In a previous post, I said:

I am disappointed that, in general, the generation of executives who could have done the most good with Lean management did more harm that I ever expected they would. The baby boomers have learned little about Lean management and have essentially nothing to pass on to the next generation, who are left to discover the merits of Lean management for themselves – assuming they can overcome all the negatives resulting from ‘Lean done wrong’ by their predecessors.”

That paragraph got a lot of notice. So perhaps I should explain what I mean in a bit more detail.

do_good1Faced with a once-in-a-lifetime opportunity to do good, when it counted the most, many business leaders immediately chose to do harm instead.

Opportunity: Latin Ob-, “towards” and portu(m), “port.” The word means “towards safety,” not “towards danger.”

These leaders unquestioningly accepted ideas about the purpose of business that did harm to people, the economy, and society, and therefore failed in a fundamental aspect of leadership: They did not bother to do some research and get the facts – as dozens of teachers had taught them over many years of  primary, secondary, post-secondary, and graduate education – and instead followed the herd.

They failed to compromise and seek a balance between sometimes competing but mostly shared interests among stakeholders. It was my way or the highway. The core leadership value of serving others and personal sacrifice was trashed in favor of personal gain.

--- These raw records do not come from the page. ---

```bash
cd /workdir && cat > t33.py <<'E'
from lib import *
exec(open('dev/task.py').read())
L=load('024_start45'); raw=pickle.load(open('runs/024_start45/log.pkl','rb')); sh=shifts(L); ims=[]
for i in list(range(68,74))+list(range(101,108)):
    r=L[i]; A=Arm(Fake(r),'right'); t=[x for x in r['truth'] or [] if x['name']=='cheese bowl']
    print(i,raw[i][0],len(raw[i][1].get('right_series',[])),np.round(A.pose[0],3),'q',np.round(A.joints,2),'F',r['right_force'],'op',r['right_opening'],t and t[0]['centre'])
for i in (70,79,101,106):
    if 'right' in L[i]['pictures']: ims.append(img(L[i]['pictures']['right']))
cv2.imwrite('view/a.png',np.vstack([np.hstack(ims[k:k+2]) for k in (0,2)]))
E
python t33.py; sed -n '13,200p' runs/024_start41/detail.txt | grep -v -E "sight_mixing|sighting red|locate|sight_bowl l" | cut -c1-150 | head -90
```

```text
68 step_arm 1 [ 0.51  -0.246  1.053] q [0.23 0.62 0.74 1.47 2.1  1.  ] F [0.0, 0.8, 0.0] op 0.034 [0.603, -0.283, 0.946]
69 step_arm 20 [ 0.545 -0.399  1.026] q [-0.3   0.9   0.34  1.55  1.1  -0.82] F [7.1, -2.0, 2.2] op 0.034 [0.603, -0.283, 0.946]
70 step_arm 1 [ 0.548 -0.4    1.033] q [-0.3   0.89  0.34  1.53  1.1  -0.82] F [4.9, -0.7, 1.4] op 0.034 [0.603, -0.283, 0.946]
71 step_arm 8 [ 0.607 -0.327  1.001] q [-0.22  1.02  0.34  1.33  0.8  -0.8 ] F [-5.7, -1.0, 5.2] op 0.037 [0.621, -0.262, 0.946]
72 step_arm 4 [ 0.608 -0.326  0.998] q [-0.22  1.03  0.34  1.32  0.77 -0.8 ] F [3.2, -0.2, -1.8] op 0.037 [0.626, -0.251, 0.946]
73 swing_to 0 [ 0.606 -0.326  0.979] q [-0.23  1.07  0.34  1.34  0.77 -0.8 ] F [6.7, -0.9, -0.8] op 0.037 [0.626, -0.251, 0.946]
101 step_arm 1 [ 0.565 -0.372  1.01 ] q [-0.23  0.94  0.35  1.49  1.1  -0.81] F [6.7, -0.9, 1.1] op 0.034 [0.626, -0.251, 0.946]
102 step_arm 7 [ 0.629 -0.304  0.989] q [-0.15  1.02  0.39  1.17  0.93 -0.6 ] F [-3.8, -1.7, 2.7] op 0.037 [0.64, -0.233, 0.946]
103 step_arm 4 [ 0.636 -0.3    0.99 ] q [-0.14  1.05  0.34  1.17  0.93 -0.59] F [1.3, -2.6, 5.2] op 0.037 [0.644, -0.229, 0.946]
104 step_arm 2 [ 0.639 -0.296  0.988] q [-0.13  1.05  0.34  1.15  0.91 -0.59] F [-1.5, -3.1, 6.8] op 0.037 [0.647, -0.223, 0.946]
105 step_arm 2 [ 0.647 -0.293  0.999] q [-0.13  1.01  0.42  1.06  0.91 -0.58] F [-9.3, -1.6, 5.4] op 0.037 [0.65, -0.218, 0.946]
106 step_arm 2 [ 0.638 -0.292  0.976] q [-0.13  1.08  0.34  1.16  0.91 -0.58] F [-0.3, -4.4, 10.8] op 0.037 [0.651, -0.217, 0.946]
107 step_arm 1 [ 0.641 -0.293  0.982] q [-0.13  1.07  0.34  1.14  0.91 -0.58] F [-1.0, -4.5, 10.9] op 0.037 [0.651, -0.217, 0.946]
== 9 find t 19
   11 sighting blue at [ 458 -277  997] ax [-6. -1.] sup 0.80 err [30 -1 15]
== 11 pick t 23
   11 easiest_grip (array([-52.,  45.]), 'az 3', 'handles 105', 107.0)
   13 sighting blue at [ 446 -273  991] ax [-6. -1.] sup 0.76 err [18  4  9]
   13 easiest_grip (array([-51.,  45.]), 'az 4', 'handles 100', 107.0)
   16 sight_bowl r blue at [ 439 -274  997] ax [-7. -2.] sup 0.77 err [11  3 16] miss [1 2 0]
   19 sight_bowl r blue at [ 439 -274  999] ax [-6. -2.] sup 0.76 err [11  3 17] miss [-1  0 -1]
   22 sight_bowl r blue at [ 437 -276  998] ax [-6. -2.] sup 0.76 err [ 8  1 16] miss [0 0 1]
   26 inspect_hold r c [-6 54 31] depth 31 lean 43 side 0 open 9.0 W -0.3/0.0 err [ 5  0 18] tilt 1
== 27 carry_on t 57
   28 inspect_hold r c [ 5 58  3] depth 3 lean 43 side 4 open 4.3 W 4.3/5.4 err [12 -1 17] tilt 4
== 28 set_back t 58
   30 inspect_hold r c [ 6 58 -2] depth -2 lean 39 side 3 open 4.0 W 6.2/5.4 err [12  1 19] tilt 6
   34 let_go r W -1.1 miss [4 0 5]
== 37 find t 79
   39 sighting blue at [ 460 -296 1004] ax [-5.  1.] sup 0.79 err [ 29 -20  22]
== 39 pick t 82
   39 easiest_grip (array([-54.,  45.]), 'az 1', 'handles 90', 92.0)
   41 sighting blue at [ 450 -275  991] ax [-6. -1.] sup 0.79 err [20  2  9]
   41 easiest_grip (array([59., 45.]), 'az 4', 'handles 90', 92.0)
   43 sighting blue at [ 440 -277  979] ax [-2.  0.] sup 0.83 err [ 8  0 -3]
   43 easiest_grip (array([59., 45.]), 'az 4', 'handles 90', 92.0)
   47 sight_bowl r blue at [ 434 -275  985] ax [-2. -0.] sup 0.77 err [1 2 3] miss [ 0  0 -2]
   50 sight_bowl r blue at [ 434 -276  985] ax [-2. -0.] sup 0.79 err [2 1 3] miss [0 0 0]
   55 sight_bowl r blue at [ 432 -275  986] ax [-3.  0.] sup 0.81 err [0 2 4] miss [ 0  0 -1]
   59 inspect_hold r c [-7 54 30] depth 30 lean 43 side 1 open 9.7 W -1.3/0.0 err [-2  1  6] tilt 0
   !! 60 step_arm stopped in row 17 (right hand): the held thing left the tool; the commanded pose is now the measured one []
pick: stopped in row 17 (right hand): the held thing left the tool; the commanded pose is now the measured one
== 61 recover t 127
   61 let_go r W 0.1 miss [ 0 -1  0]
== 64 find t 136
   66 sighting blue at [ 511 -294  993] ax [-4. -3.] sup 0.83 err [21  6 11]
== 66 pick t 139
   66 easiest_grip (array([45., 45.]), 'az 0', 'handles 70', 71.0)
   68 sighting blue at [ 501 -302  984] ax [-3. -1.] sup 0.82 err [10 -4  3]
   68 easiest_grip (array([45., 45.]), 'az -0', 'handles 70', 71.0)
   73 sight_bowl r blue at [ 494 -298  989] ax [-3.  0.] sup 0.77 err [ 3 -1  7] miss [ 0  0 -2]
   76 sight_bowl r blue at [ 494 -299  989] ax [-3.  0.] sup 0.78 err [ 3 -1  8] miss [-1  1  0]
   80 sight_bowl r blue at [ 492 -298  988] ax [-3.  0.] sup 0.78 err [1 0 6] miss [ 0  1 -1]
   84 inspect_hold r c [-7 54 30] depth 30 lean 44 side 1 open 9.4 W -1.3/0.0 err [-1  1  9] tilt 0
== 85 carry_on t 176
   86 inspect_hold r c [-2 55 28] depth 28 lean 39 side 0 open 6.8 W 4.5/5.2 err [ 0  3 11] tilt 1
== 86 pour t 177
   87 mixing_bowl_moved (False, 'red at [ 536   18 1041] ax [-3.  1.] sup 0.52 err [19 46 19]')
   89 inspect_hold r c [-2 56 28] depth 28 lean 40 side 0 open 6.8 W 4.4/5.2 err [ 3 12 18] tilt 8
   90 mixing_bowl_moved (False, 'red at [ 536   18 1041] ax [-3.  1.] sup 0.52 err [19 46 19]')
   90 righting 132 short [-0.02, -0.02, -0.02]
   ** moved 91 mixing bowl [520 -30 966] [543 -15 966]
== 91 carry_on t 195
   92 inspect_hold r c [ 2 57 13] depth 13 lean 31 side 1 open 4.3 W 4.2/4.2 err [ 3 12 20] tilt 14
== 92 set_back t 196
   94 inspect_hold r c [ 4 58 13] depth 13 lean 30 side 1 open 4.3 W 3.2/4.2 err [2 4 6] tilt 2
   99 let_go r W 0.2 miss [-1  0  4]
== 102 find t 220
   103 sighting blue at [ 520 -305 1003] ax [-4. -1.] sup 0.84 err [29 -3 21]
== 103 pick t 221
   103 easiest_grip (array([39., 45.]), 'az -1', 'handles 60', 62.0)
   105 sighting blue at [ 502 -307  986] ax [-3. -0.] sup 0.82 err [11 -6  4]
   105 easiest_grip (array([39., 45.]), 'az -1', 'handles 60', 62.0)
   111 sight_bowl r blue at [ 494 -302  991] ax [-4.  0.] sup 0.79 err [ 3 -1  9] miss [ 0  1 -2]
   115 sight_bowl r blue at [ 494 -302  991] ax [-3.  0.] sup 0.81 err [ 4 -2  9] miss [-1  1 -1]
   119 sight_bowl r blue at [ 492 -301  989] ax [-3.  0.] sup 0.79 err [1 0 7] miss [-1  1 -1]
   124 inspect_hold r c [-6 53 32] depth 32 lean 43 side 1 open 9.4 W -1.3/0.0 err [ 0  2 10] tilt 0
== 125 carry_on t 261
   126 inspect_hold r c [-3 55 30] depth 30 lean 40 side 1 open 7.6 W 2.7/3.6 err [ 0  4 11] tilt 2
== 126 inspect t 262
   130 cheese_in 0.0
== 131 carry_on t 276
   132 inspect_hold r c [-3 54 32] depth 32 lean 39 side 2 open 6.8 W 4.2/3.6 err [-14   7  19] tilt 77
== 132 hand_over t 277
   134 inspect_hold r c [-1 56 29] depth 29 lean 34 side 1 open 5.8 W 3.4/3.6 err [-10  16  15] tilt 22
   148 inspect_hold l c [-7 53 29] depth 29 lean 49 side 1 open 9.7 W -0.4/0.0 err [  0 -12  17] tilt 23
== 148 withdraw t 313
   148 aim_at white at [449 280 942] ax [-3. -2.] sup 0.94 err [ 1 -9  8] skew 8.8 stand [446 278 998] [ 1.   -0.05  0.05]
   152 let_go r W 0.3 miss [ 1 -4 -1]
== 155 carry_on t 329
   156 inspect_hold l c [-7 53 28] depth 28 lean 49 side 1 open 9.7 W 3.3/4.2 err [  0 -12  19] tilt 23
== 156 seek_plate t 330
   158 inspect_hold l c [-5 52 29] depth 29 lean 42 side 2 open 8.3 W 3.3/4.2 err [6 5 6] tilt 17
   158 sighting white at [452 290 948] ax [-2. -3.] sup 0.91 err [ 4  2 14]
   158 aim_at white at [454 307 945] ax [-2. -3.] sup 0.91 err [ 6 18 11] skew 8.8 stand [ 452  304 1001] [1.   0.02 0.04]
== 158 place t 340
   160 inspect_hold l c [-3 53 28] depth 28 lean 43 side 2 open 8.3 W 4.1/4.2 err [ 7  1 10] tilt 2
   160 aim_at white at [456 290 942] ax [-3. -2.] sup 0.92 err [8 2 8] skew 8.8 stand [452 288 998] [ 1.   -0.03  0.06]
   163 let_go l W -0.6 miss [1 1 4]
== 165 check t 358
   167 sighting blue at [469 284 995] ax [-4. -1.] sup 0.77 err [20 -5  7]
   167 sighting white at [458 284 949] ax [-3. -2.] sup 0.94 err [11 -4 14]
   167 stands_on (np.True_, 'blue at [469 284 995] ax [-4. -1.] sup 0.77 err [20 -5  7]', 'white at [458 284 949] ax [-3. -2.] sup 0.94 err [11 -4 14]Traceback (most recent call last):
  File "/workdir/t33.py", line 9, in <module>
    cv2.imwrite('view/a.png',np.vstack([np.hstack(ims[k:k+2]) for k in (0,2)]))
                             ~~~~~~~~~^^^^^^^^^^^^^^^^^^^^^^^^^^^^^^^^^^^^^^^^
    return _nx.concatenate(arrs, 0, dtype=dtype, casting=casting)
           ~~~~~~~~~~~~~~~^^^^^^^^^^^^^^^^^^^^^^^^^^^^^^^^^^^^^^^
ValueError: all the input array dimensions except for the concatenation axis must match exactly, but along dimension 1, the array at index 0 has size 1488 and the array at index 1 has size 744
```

Baby boomers generation business leaders inherited a strong America yet willingly took actions to weaken it and gave us the Great Recession. They followed the herd and dismantled much of our manufacturing infrastructure, preferring to offshore work to capture short-term labor cost savings instead of understanding how value is created in their organizations – and then complain about the lack of infrastructure and skilled labor upon reshoring work 15 to 20 years later.

Rather then build, they harvested or destroyed, forsaking benefit for all in favor of benefit for few and leaving a mess for many. They lowered the standard of living and put children at life-long risk.

Looking back, the proliferation of Fake Lean tells us that these leaders were not willing to give even just a little to employees to get a lot in return. They wanted it all and got it all.

These people are the role models for the two generations that follow, Gen X and the Millenials. Hopefully, they will do some research and get the facts, choose to do good, and expand and improve upon the Baby Boomers’ flawed and narrow definition of success.